Мать всхлипнула, однако отговаривать не стала. Догадалась: Екатерина поступила правильно, как надо было. Видно, свадьбе не состояться. Что-то она ему такое важное сказала. «Слава Тебе, Господи, отвадила, – плакала и ликовала женщина. – Клятву сдержала. Прости, Катенька, прости, родненькая! Господь не обойдёт тебя, сиротинушку, милостями. Буду молиться за тебя. Чем смогу, помогу».
Афанасий натянул куртку-«хулиганку», напялил на голову восьмиуголочку, несоразмерным рывком взялся за свой огромный фанерный чемодан.
– Да ты чего, сыночка? Неужто прямо вот сейчас и отъедешь?
– И прямо, мама, отъеду, и не прямо, – усмехнулся, вздохнув, Афанасий и нежно приобнял мать свободной рукой. – Пора, пора. Пока темно – укачу, чтобы своей рожей не напугать честной переяславский народ.
Мать спешно набила холщёвую котомку провизией, какая попалась под руку. Вышли из дому. У калитки сын в привычном, стародавне заведённом ритуале покорливо склонил голову – мать на прощание поцеловала его в лоб и перекрестила.
Сказала, отчего-то не посмев посмотреть сыну в глаза:
– Не крушись о былом, сыночка. Иди по жизни без оглядок: что было, то минуло безвозвратно, а чему бывать – того не миновать. Ты дюжий, ты сможешь.
Но он не дослушал – сорвался, прервал. Но прервал ни словом, ни жестом, а каким-то невнятным звучанием – то ли стоном, то ли рыком, то ли всхрипом.
– Афанасьюшка, сыночка, что с тобой?!
Он мутно посмотрел на мать.
– Пустяк. Скула побаливает. Пойду я.
Мать глубоко вобрала воздуху, чтобы не разрыдаться.
Сын уходил быстро, не оборачиваясь, а мать вослед меленькой украдчивой щепоткой осеняла его путь.
За спиной зашуршала трава – муж подходил.
– Уехал?
– Уе-е-ехал.
– Слышал ваш разговор, да не стал встревать. А то, что уехал, может, оно и к лучшему. Перемелется – мука, глядишь, будет.
– Дай бог. – Помолчав, прибавила очень тихо, казалось, не желая, чтобы муж услышал и понял: – Дай Бог, чтоб мука, а не мýка… на всюё жизнь.
Илья Иванович пристально посмотрел на жену. Что-то хотел сказать, но промолчал. Мужику, известно, негоже много говорить. Стал скручивать табак в газетный обрывок, да никак не получалось одной рукой, пальцы отчего-то не держали. Так и не прикурил; запихал кисет и газету в карман.
Мало-помалу светало. На мерклом востоке задрожала серенькая, с мертвечинкой лиловости зорька.

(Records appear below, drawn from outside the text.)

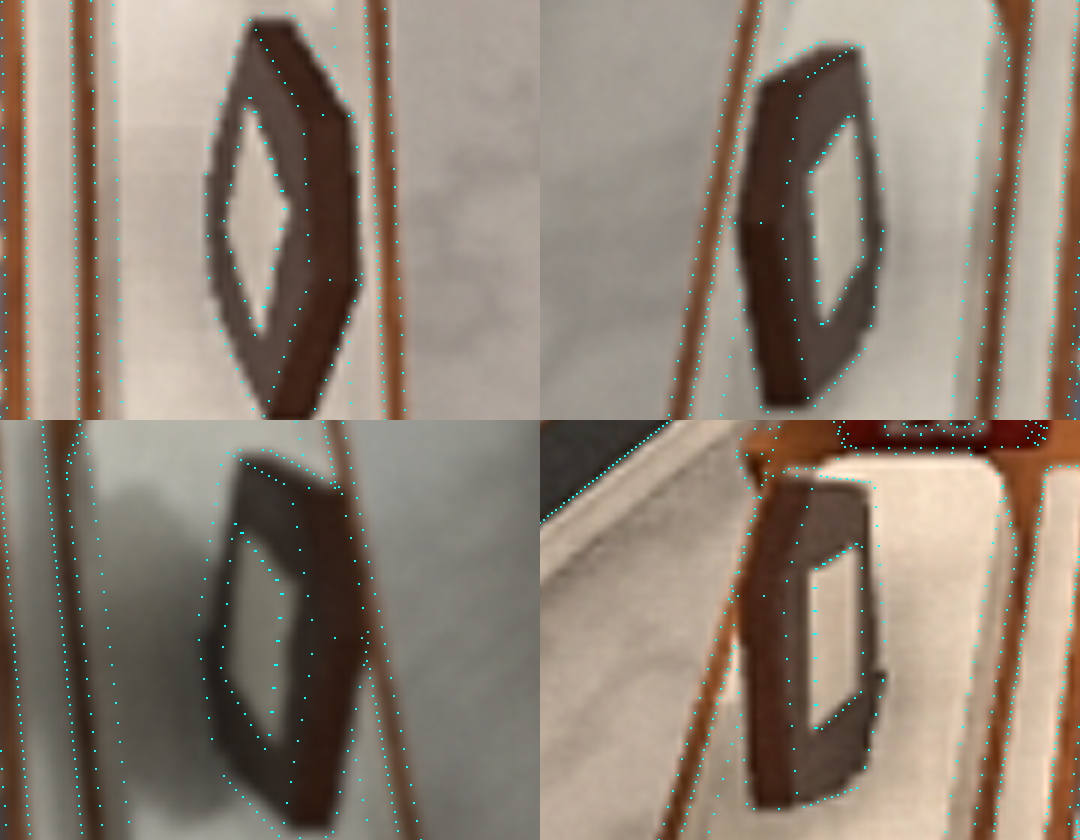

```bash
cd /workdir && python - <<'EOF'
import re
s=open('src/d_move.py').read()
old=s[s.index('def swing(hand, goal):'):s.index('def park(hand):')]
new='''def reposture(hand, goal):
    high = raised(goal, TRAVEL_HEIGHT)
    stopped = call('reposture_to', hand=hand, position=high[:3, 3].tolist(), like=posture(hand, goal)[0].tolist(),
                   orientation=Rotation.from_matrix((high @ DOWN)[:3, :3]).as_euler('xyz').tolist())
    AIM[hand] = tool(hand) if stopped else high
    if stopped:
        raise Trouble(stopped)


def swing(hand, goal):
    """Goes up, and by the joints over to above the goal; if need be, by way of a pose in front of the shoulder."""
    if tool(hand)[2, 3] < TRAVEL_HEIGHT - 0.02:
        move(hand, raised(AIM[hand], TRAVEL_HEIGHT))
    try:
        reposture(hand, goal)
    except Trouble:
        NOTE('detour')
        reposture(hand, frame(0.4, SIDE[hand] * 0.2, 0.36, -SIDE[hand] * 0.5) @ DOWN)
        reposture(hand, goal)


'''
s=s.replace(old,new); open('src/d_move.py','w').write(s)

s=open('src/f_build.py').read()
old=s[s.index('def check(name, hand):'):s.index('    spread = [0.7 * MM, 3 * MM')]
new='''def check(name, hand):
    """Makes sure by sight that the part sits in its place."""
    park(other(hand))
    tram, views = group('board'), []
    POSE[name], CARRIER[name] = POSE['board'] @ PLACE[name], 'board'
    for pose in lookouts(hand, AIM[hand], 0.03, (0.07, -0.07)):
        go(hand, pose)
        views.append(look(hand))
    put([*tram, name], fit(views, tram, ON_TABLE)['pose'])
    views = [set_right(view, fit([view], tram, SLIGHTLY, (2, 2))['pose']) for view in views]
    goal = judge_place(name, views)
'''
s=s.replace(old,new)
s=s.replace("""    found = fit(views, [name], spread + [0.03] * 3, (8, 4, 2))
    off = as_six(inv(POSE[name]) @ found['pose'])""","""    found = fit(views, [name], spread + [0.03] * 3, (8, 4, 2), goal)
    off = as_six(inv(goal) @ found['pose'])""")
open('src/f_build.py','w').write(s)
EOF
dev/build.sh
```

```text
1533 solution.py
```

Афанасий остановился на седловине Бельского всхолмия, перед самым Московским трактом, по-современному – шоссе, полуобернулся – посмотрел сверху на Переяславку и Ангару. Славный родной переяславский мирок был многослойно оплетён и перепутан жилами тумана и дыма. Дым натаскивало с того берега, в дальнем потаёжье которого уже третью неделю хозяйничали на старых вырубках низовые пожары, то разгораясь, то пригасая. Неясно было видно даже ближайшие дворы и огороды. Однако Афанасий разглядел, скорее угадал, вспоминая сердцем, в черёмушнике возле Ангары пастушью избушку, в которой когда-то миловался с Екатериной. Поворотился спиной к селу, по-бычьи туго склонил голову и стремительно пошёл.
Однако почуял, да и краем своего охотничьего, пристрелянного глаза ухватил, – что-то произошло за спиной. Обернулся – и замер: это роскошным зеленцевато-голубым переливом вспыхнула река, по которой, пробившись через дали, дымы и туманы, юными бегунками промелькнули первые лучи нового дня. Сияние, однако, погасло. Но секунда-другая – оно вновь занялось, ещё роскошнее, ещё ярче, ещё искристей. И так несколько раз: погаснет – вспыхнет, погаснет – вспыхнет. Свет настойчиво пробивался к жизни. Река словно бы манила, торовато обещая свои красоты и просторы.
Афанасий нахмурился, но обмануть себя не смог – улыбнулся.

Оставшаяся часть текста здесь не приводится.